Ante este panorama, comprenderá el lector que siempre que median mayo y agosto, con motivo de las fiestas de San Isidro y la Paloma, respectivamente, vuelva a marcar distancias entre mi madrileñismo y el de esos chulapos y chulapas que menudean en La Arganzuela y La Latina. Me consta que algunos saben de lo refrescante que era el agua de cebada, aquel viejo granizado que se bebía como la horchata con los rigores de la canícula. Pero su proceder, sus manifestaciones -como ellos mismos pretenden-, me suenan a zarzuela.
La zarzuela -autodenominada "genero chico" respecto a la ópera, téngase en cuenta- es una amenidad, un pintoresquismo de mi ciudad. La respeto, más incluso que al bel canto, que ni siquiera entiendo, por lo que le gustaba a mi madre y a mi abuela, quien por cierto también era madrileña. Pero hacer de La revoltosa y La verbena de la Paloma las principales señas de identidad de Madrid me parece que es convertir el casticismo en una mascarada. Son disfraces de zarzuela, más que ninguna otra cosa, lo que se ve en La Latina con las fiestas. Incluso concediendo que sean trajes típicos, podría apostillarse que el tipismo, el folclore en sí, no es más que la trivialización del casticismo.

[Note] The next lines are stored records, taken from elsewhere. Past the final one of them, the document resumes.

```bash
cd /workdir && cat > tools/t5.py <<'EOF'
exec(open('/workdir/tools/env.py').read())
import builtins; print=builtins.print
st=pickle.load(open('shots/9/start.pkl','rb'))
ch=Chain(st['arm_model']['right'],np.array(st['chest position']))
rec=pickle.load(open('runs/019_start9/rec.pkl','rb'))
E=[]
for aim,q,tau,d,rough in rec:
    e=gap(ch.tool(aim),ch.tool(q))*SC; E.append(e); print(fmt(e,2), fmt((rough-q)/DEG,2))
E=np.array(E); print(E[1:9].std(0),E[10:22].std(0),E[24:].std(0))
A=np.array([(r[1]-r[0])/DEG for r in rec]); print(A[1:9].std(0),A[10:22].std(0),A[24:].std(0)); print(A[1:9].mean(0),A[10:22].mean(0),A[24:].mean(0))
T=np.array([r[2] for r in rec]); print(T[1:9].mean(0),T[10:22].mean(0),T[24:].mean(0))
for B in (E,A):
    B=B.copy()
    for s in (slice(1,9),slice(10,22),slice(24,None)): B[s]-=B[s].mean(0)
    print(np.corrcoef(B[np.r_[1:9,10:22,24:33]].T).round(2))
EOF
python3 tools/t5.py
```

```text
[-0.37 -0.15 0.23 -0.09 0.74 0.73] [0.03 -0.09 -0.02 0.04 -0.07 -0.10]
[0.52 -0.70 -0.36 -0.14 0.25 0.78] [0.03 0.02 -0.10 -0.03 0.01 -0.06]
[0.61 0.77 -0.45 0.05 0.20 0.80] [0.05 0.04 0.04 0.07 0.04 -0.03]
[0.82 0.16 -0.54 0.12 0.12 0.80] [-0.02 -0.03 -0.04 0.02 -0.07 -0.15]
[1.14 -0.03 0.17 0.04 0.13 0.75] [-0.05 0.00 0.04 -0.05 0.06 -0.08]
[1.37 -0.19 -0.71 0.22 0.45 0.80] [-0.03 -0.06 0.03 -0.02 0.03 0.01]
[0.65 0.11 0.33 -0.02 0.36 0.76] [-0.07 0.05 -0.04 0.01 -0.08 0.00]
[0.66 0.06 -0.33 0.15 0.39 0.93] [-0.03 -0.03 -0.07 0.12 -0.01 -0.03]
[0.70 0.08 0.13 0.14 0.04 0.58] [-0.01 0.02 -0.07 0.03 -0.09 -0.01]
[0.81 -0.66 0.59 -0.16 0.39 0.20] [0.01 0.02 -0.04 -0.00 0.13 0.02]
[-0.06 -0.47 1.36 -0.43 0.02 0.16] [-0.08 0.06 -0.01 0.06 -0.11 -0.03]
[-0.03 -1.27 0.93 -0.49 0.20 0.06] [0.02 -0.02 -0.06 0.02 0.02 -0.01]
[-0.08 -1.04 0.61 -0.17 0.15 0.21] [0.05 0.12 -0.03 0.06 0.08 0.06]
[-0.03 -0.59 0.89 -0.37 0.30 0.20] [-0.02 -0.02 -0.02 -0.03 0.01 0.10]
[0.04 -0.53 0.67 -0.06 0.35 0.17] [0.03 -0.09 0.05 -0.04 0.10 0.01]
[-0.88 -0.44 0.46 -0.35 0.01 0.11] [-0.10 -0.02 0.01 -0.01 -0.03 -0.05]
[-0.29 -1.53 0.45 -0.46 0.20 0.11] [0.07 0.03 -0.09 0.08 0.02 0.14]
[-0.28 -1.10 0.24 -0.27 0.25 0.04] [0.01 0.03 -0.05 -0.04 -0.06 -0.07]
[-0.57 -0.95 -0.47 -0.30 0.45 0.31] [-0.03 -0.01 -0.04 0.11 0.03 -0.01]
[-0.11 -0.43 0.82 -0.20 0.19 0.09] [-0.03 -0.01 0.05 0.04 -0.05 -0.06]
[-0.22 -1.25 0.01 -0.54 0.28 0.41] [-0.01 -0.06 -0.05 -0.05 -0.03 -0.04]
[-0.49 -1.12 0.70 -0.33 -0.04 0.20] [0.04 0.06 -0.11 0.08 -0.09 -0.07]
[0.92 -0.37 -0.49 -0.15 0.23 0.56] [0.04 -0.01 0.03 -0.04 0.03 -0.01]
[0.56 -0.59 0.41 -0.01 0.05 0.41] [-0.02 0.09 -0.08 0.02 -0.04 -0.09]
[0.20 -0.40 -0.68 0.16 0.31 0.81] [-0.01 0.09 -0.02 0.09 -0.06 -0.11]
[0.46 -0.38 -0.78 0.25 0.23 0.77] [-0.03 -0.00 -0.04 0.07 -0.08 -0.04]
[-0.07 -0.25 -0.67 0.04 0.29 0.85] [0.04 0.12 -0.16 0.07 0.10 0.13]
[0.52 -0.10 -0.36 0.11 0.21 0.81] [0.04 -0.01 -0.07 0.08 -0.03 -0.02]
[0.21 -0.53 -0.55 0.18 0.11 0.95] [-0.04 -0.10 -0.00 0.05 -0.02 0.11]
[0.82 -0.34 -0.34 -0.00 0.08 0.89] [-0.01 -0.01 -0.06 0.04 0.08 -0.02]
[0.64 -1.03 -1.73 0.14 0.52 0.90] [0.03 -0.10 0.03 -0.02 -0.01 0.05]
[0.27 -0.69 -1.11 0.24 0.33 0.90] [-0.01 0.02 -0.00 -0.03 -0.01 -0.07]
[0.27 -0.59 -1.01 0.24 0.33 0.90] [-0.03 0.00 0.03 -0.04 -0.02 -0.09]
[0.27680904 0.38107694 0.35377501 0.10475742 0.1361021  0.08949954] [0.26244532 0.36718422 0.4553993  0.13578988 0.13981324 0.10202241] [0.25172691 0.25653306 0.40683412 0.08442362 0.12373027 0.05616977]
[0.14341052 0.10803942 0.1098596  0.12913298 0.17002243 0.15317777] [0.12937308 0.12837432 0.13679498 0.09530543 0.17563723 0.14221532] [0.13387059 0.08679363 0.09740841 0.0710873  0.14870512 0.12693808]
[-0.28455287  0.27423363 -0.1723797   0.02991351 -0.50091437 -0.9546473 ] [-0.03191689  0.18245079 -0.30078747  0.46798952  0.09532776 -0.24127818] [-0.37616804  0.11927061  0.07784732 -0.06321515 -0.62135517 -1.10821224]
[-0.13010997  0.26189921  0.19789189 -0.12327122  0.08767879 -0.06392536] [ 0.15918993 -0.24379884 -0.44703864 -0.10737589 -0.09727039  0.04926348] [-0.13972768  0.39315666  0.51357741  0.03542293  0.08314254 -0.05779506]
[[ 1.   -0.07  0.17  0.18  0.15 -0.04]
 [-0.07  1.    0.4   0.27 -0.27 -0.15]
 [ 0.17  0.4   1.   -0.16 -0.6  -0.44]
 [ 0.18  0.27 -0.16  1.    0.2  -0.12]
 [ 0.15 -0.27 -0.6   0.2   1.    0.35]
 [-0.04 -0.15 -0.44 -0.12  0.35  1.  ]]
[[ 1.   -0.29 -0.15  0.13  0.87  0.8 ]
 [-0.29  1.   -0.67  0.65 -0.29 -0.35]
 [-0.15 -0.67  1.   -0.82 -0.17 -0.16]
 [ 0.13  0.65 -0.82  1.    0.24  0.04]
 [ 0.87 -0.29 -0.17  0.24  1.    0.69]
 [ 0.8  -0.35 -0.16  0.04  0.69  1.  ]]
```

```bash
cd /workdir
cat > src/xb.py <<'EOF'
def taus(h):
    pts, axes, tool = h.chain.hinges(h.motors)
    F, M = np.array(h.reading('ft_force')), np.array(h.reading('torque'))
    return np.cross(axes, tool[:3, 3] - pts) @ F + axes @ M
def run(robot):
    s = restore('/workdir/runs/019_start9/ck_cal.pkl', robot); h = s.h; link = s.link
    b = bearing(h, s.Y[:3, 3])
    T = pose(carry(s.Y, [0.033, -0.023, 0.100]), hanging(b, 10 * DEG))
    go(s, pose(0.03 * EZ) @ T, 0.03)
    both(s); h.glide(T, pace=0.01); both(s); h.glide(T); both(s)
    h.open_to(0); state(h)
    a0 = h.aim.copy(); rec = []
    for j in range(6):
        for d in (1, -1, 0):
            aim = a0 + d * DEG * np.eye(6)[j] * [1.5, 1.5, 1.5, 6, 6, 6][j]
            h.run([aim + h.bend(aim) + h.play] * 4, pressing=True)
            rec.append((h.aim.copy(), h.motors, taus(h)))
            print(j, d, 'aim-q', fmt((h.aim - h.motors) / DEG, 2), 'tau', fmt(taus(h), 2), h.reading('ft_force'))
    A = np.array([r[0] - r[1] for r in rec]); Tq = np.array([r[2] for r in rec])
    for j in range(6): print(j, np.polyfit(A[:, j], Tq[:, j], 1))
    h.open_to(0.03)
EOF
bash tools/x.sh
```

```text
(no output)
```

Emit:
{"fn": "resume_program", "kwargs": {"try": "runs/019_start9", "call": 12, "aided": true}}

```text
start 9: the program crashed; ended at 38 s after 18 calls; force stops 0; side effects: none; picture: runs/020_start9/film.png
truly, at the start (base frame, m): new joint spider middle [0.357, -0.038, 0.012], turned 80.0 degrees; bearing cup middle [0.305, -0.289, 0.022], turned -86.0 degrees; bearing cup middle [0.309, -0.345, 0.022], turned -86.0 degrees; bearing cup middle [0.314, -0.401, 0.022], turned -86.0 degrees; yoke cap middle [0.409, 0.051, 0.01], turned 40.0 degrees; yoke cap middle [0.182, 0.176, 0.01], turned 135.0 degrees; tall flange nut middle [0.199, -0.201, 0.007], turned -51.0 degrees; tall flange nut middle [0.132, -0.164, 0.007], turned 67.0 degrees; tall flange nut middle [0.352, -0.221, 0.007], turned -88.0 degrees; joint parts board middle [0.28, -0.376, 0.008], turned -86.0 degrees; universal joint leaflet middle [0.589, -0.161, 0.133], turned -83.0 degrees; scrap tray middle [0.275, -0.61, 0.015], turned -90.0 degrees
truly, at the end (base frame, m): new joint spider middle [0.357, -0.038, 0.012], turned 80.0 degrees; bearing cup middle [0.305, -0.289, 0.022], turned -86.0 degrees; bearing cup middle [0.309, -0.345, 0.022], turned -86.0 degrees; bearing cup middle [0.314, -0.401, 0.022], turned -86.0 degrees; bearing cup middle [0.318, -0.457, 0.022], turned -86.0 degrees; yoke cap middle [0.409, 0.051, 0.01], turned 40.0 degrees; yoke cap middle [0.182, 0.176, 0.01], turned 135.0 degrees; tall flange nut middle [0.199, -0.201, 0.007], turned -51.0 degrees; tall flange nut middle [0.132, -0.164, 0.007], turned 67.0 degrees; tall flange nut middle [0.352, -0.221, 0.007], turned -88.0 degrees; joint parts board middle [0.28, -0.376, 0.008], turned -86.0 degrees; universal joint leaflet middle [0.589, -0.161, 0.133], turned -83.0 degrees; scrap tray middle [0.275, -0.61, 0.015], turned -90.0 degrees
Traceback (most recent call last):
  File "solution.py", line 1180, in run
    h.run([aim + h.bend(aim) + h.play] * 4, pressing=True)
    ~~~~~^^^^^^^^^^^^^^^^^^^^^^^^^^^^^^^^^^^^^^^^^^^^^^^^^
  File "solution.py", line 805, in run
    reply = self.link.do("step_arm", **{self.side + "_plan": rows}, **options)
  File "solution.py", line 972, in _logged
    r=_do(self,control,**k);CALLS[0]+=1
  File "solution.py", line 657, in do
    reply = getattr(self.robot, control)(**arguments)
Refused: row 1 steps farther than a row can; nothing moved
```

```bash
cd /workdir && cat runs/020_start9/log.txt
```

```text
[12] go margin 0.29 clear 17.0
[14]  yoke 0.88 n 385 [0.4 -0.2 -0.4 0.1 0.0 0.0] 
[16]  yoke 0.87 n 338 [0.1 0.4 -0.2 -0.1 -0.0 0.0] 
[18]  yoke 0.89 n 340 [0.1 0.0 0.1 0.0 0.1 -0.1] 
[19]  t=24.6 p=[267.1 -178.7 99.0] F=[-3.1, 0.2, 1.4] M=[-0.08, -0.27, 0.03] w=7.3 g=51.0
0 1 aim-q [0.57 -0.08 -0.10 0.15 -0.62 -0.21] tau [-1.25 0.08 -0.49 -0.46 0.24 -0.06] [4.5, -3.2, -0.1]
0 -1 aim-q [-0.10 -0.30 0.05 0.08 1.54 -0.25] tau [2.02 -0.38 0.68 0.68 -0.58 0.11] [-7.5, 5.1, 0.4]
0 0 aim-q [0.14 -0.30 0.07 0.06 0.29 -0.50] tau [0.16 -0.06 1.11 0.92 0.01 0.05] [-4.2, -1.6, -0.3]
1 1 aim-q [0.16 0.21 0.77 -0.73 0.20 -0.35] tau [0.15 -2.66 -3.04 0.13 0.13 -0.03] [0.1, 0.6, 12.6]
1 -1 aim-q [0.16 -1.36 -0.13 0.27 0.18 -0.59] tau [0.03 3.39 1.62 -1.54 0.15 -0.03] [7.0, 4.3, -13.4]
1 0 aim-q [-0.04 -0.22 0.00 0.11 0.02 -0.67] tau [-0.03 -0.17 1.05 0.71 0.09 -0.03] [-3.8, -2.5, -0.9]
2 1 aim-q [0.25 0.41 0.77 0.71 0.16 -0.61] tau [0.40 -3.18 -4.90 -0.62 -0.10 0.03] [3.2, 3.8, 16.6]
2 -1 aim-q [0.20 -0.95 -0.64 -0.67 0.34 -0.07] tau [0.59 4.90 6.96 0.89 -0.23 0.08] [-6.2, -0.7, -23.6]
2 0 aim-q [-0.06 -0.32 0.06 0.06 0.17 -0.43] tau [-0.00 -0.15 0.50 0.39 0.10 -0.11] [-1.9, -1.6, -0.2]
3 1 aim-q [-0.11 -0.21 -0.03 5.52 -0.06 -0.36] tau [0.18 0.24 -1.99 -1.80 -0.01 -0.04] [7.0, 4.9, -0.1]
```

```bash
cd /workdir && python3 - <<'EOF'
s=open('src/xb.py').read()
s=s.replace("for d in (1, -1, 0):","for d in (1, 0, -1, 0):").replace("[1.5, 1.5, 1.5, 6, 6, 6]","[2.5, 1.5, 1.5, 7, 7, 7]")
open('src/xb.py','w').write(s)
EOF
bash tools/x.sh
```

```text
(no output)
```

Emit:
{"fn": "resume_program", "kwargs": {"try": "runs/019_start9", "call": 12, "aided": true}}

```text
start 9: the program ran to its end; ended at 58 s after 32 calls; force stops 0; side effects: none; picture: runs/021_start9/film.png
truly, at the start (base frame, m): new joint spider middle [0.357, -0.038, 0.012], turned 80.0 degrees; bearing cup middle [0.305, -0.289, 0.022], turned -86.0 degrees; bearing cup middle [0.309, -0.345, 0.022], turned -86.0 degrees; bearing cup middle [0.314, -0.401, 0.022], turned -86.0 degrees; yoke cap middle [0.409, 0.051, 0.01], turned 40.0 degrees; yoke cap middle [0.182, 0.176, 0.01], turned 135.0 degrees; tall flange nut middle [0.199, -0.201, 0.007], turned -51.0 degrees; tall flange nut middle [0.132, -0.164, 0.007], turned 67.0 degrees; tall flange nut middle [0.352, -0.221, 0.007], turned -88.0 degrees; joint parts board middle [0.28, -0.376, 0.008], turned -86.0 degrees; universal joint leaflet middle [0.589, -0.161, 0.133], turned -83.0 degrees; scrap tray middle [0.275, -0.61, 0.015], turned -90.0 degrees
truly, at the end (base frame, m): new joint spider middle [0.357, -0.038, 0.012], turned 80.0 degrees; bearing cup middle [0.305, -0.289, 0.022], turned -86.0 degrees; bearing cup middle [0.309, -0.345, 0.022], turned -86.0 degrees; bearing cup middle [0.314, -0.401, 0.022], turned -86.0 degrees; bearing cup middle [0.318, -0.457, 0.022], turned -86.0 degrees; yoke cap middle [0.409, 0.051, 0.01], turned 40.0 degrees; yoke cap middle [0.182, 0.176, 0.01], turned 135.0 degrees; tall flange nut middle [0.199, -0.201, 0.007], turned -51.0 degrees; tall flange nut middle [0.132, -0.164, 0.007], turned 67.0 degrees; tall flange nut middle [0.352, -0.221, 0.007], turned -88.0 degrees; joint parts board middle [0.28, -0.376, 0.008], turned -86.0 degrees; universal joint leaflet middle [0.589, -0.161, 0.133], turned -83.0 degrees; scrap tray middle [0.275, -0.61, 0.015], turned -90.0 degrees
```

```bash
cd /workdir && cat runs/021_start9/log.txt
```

En última instancia, el casticismo, como afán por lo propio, es una cosa tan compleja como el miedo a lo desconocido: ese temor que siento yo desde niño. Ya entonces experimenté una profunda vergüenza cuando me disfrazaron de chulapo y me hicieron participar en una escenificación del chotis Madrid en la fiesta del colegio.
Ahora, todas esas celebraciones se me antojan como han de resultarle a los aficionados al flamenco los tablaos para turistas. Lo que no quita para que uno de los últimos placeres que me quedan sean mis paseos dominicales junto a Cristina hasta Vista Alegre. Allí estaban esos toros de Carabanchel de los que habla Susana en la habanera de La verbena de la Paloma. Presiento que entre la magia que encierran esas calles las manecillas del reloj volverán a dar mi hora.
El casticismo de zarzuela será tan de Madrid como quienes se disfrazan de verbeneros quieran. También lo son los entresijos y su olor me resulta insoportable. Tanto que cada vez que los están friendo en la calle de Embajadores, me cambió de acera.
Publicado el 28 de agosto de 2012 a las 18:15.